Espaces-test à l'installation (1/4) : Le coup de pouce aux jeunes pousses - Pleinchamp

Espaces-test à l'installation (1/4) : Le coup de pouce aux jeunes pousses

Une cinquantaine d’espaces-test agricoles permettent à des jeunes et moins jeunes de tester leur projet d’installation. Ces structures sont à la croisée des enjeux de renouvellement des générations et de relocalisation de l’agriculture dans les territoires. Les collectivités s’y intéressent de près. Le concept fait des émules en Europe et attire même... des enfants d’agriculteurs.

Un porteur de projet plutôt jeune, parfois bardé de diplômes tout sauf agricoles, et en grande majorité étranger au milieu agricole, autrement dit hors cadre familial : tel est le profil-type d’un « testeur ».

« Un espace-test s’intègre dans la démarche d’accompagnement à l’installation, explique Jean-Baptiste Cavalier, animateur coordinateur national du Réseau national des espaces-test agricoles (Reneta). L’espace-test n’est ni un lieu de formation, ni un lieu de découverte. Il y a un avant et il y a un après. Avant, le porteur de projet se sera formé et aura commencé à élaborer son projet d’installation car il passe en général par le Point accueil installation dès son entrée en test, sinon en cours de test. Après, il sera accompagné dans son installation concrète, s'il décide de s'installer. Entre les deux, il va tester ses capacités dans toutes les dimensions d’un chef d’entreprise agricole mais c’est lui-même qui se teste et en aucun cas les personnes qui l’entourent ».

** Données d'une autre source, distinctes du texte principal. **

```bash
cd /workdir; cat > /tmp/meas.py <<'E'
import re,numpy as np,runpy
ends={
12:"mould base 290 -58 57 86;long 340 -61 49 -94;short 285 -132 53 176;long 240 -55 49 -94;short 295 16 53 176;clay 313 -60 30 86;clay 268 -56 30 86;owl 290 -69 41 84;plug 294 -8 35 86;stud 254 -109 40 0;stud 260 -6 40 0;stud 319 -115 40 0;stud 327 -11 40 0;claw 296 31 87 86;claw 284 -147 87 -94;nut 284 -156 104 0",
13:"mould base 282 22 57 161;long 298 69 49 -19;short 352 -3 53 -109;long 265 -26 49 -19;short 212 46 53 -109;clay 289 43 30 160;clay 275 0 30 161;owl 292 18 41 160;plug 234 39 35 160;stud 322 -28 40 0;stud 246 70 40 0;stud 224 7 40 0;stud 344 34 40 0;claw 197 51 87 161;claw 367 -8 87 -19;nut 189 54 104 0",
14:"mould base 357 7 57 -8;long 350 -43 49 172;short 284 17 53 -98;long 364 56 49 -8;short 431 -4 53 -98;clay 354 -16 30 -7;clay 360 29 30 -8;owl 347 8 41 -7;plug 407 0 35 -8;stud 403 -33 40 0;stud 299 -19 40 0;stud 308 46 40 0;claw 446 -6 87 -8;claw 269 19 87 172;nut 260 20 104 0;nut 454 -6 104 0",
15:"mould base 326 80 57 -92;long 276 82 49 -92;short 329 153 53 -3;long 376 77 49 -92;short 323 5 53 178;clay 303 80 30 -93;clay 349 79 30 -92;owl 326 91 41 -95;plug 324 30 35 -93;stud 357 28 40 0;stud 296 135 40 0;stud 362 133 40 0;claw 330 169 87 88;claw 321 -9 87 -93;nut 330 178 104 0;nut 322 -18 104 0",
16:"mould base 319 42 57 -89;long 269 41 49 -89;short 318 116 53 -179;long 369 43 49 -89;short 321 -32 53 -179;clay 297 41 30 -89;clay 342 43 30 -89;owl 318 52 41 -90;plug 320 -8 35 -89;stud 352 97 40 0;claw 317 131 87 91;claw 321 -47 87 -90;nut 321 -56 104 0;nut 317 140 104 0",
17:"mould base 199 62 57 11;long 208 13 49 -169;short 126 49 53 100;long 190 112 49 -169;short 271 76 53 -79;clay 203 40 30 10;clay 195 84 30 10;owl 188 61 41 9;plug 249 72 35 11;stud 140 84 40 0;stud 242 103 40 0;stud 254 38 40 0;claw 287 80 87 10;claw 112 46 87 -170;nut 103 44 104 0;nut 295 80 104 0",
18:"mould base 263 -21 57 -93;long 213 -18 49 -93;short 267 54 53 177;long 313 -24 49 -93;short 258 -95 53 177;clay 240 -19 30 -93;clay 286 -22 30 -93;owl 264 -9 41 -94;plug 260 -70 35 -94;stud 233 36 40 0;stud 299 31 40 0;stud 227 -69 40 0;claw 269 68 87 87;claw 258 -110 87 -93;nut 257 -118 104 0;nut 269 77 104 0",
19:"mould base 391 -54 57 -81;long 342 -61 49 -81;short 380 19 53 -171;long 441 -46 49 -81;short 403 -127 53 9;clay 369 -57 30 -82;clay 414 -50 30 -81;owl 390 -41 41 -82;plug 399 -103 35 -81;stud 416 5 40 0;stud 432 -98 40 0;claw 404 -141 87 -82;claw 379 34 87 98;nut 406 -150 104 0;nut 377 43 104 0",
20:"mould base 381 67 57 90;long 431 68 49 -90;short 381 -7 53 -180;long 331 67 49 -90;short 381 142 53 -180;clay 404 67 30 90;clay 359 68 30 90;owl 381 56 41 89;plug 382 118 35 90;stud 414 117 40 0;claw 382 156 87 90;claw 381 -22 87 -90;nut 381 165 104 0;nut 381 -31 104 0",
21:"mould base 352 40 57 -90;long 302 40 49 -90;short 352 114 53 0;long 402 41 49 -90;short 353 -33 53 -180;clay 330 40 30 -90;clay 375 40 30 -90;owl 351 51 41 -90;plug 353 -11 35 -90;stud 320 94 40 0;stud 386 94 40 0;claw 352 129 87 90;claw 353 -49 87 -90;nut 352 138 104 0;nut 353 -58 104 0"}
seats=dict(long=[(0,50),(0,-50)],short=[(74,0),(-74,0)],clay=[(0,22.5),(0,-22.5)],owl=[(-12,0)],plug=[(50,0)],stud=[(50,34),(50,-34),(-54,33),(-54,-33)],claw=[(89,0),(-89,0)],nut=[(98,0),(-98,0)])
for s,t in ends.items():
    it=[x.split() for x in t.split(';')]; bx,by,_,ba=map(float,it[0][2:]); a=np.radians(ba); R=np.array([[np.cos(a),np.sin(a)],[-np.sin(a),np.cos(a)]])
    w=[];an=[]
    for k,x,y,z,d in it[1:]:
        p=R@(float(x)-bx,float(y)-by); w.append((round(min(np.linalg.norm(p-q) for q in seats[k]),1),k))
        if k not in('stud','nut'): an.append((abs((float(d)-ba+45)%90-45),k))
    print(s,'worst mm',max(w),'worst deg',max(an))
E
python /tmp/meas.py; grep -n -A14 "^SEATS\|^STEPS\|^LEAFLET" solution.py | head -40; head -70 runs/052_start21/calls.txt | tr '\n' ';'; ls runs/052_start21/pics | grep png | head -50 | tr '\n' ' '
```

A la fois couveuse et pépinière, l’espace-test offre la possibilité de tester en conditions réelles son projet d’exploitation durant un à trois ans, sans risques financiers.

Les collectivités territoriales au soutien

Les espaces-test sont apparus dans le paysage agricole en 2007, à l’initiative des Adear (Associations pour le développement de l'emploi agricole et rural), des Afip (Association de Formation et d'information pour le développement d'initiatives rurales) ou encore des Civam. Dans certains départements, ce sont les établissements d’enseignement agricole qui ont ressenti le besoin de créer des espaces-test comme un prolongement au BPREA (Brevet professionnel responsable d'exploitation agricole.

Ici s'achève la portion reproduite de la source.